RALEIGH, N.C. (AP) — North Carolina Gov. Roy Cooper on Friday announced his initial choices for a new state board that administers both elections and ethics laws, even as he presses his latest legal challenge against the law that created the combined panel.

Cooper, a Democrat, appointed eight people — four Democrats and four Republicans, as the law requires. Cooper had to choose from the nominees submitted by the chairman of each state party. Each party chair nominated six. Most of his choices were attorneys, and some with experience on the previous state elections board or county boards.

The eight members will soon present to Cooper two more nominees, who must be unaffiliated or Libertarian. He must choose between them to appoint a ninth member.
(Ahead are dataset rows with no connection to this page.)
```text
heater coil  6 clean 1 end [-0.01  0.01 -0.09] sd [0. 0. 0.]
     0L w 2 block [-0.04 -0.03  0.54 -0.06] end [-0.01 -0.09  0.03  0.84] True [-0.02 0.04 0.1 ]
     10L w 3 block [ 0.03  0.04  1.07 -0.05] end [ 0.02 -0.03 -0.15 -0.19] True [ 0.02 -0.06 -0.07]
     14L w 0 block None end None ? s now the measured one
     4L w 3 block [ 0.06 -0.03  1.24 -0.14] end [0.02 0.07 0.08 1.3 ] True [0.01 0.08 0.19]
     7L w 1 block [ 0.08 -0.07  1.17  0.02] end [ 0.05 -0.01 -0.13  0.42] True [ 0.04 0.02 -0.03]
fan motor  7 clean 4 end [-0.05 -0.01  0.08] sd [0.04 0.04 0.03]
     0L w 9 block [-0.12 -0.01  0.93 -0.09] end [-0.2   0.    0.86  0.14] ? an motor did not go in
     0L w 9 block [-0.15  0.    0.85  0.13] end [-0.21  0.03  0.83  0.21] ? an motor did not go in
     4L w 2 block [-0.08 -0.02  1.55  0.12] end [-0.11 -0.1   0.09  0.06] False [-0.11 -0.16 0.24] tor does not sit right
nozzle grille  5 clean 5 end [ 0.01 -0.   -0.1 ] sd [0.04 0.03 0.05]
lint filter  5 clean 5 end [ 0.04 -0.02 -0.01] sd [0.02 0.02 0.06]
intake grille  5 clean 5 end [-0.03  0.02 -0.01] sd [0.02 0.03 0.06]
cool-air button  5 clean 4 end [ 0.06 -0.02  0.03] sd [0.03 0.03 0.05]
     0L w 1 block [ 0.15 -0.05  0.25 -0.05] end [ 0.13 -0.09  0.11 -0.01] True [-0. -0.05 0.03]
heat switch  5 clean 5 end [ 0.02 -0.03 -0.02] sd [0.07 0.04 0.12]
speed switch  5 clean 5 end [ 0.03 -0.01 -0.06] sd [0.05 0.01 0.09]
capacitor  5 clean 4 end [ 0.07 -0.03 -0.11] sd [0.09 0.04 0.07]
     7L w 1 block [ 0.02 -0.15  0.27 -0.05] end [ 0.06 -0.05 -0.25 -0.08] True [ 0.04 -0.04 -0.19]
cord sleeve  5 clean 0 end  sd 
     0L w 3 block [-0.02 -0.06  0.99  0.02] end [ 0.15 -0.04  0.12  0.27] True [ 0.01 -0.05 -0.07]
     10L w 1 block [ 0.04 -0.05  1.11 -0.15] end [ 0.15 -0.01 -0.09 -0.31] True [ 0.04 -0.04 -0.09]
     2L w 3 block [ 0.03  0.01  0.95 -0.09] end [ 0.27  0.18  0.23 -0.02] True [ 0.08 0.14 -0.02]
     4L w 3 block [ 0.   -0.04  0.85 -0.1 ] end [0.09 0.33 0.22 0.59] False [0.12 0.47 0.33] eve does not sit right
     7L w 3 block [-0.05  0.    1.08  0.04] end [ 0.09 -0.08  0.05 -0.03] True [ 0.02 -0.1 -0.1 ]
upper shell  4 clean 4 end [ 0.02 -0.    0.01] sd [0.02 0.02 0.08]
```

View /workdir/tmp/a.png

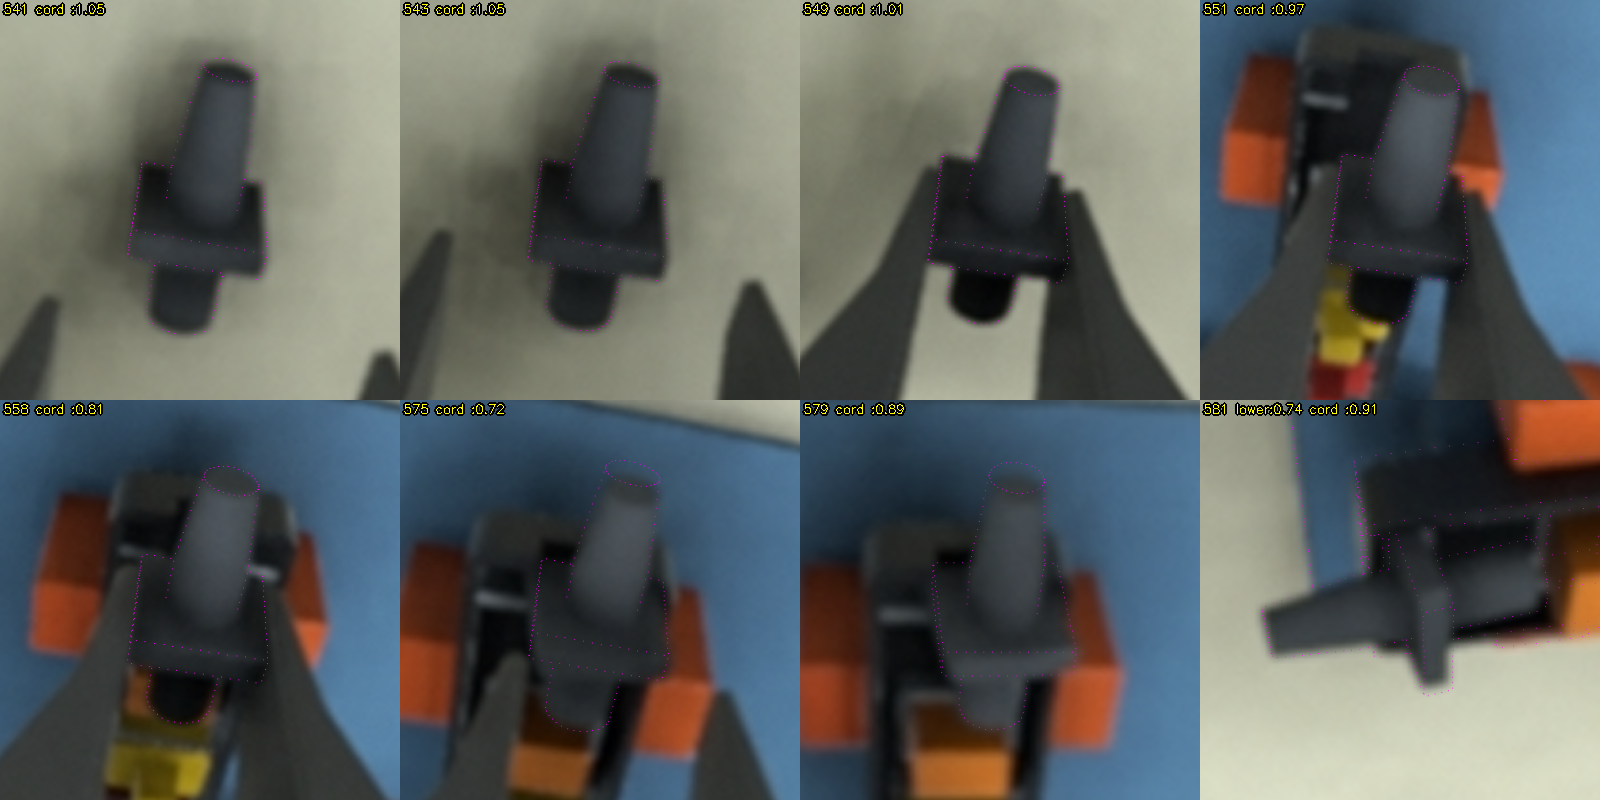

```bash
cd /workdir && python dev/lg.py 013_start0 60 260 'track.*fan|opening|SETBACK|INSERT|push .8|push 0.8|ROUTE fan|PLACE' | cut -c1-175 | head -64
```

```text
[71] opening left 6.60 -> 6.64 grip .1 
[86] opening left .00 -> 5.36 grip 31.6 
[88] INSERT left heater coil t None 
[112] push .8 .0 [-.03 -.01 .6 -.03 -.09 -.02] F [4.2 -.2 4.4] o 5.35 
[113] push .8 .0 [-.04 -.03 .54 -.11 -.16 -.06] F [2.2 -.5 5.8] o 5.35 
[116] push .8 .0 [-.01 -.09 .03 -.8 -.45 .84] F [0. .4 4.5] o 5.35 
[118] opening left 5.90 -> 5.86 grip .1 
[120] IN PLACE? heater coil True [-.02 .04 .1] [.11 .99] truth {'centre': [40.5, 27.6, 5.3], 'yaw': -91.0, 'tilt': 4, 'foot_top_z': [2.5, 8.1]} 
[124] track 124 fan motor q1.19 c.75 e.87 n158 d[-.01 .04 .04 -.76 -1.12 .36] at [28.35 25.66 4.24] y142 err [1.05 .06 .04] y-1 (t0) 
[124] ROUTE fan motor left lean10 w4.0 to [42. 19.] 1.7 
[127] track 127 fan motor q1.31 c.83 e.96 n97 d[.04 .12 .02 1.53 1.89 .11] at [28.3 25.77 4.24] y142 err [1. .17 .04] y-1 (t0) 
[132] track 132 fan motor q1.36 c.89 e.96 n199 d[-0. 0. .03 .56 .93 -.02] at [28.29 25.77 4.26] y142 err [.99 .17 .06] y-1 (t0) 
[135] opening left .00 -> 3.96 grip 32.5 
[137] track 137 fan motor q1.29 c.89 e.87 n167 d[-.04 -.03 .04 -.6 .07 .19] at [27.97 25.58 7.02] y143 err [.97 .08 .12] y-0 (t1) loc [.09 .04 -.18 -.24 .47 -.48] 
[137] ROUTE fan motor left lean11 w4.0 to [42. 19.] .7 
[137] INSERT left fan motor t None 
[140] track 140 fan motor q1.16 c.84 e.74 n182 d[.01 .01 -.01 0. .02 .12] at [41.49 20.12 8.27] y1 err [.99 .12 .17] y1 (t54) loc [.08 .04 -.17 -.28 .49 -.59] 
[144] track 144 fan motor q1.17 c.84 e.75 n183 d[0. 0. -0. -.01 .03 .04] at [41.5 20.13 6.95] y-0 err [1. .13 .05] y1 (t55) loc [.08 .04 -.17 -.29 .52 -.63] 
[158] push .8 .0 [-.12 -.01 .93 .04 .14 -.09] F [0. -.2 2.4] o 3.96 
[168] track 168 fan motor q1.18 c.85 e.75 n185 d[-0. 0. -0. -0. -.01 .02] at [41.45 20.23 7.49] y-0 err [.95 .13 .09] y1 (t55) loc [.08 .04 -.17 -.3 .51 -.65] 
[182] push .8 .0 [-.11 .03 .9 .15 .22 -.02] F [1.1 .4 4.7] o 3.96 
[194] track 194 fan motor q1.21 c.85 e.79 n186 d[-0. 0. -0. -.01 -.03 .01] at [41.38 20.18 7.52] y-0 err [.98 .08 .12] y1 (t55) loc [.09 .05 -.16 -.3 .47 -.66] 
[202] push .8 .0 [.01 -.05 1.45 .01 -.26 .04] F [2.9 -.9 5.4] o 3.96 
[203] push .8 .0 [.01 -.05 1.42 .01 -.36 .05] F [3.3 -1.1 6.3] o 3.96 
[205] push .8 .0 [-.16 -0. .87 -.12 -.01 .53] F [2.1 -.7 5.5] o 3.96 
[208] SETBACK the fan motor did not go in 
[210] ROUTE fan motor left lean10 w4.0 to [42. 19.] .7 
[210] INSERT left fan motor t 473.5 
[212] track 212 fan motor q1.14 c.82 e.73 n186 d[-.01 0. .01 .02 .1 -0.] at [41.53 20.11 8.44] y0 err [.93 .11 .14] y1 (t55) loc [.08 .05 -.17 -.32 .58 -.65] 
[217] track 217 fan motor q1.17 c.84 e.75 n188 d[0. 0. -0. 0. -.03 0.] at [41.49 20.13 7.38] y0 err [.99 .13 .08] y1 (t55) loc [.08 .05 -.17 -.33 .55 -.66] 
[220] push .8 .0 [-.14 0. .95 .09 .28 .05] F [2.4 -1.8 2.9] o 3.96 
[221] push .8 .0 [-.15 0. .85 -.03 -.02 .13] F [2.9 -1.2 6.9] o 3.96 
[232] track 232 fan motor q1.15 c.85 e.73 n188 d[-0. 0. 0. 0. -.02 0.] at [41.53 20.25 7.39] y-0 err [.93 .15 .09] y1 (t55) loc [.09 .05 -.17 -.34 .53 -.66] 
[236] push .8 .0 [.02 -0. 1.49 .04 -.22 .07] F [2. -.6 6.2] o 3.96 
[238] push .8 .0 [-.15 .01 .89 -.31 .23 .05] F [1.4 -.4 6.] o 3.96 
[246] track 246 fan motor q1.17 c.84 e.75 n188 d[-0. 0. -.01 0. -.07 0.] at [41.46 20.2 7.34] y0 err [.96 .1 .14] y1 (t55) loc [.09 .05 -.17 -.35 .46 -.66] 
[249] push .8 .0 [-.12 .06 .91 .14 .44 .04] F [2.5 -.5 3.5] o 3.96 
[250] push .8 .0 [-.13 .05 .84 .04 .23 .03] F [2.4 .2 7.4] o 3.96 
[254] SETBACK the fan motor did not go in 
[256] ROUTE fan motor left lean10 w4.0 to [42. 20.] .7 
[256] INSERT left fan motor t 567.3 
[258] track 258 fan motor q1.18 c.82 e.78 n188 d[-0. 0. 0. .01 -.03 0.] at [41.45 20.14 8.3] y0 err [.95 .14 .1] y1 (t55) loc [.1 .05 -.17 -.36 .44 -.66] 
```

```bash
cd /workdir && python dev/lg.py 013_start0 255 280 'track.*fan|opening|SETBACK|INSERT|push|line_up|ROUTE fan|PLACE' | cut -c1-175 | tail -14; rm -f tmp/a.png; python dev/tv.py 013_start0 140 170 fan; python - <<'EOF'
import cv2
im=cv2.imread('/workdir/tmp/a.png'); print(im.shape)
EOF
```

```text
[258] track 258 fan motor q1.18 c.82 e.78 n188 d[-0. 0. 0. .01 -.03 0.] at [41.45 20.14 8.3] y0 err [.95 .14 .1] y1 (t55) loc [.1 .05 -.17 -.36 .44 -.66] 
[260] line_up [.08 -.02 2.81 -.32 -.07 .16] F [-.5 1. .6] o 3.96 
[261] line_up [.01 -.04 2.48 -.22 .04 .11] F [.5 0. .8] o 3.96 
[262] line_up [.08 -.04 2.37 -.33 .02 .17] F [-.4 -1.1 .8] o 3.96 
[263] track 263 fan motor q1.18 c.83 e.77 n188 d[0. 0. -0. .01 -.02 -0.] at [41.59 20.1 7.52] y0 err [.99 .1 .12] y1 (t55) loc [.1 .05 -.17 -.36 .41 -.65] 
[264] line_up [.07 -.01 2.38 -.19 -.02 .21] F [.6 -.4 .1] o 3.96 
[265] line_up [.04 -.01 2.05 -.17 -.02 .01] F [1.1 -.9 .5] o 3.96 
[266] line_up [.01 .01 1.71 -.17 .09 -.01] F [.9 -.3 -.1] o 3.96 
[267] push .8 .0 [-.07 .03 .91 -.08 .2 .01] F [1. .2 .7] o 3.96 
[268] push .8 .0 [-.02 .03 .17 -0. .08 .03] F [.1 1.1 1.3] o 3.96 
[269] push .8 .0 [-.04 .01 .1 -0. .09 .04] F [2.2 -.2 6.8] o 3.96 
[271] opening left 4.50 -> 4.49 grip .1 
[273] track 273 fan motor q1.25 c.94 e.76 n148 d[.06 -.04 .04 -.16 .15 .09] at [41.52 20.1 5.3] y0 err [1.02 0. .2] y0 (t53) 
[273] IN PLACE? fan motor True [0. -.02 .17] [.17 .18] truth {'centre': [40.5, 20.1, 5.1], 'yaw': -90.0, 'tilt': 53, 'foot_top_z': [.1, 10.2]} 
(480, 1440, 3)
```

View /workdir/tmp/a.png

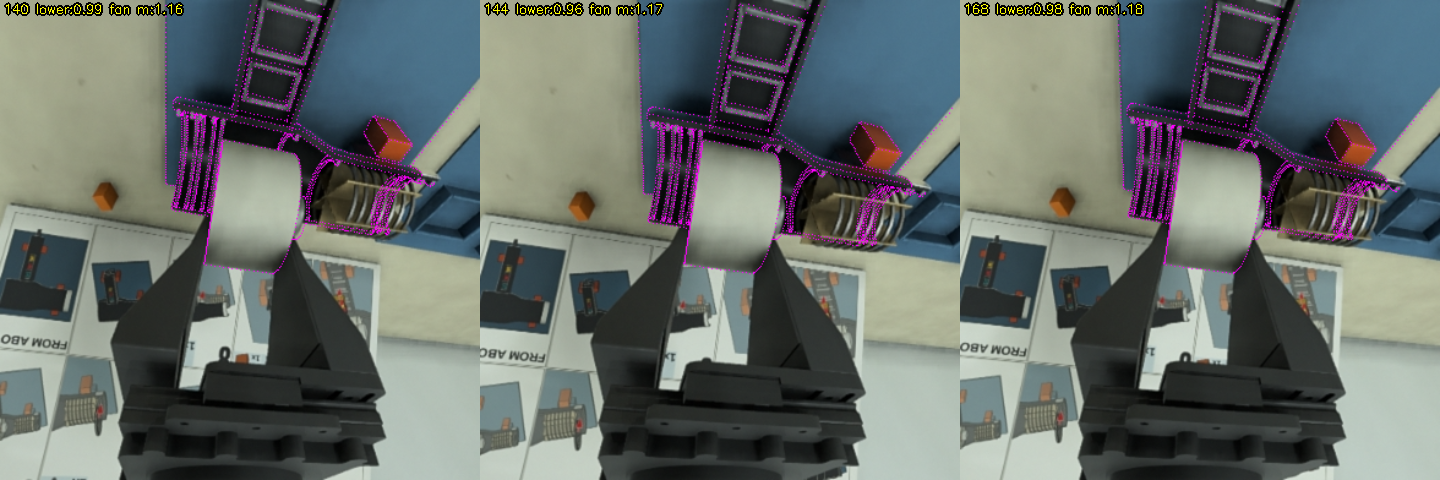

The nine will serve through April 2019, according to the latest law approved last month by the Republican-controlled General Assembly. It took effect Friday because Cooper decided to let it become law without his signature.

There hasn’t been a board seated since last June, the result of extended litigation between Cooper and GOP leaders. That has led to difficulties for the state board and county boards to carry out their responsibilities.

A Cooper spokesman said this week the governor decided to name the board because it’s important to have one as this year’s elections approach. Traditional absentee balloting for the May 8 primary begins Monday. A news release from board staff said the appointees soon are likely to take up local voting plans, campaign finance and ethics complaints and whether to recognize the Green Party as an official state party.

The law marks the third version of the Bipartisan State Board of Elections and Ethics Enforcement backed by the legislature since December 2016.

Cooper, a Democrat, sued over the previous two versions and won in court both times, based on arguments that the retooled board’s makeup failed to ensure a majority of members would share the governor’s views and priorities.

But a state Supreme Court decision earlier this week narrowed the scope of a ruling in his favor, making it less likely that he could temporarily block the third version while his latest lawsuit continues.

Democratic appointees are former State Board of Elections member Josh Malcolm of Pembroke, who also serves on the Lumbee tribe’s Supreme Court; Raleigh attorney Andy Penry; attorney Valerie Johnson of Durham County; and Watauga County elections board member Stella Anderson.

Republican appointees are lawyers Stacy “Four” Eggers of Boone, John Lewis of Mount Pleasant and John Hemphill of Raleigh; and Ken Raymond, chairman of the Forsyth County elections board. Lewis is deputy counsel for the state Republican Party.

Anderson and Eggers, who is also the Watauga County attorney and a former Watauga elections board member, have clashed over the years back home. So have Anderson and Eggers’ brother, Luke, previously the Watauga board chairman. Some of the fighting has been over the location of early voting sites at or near Appalachian State University.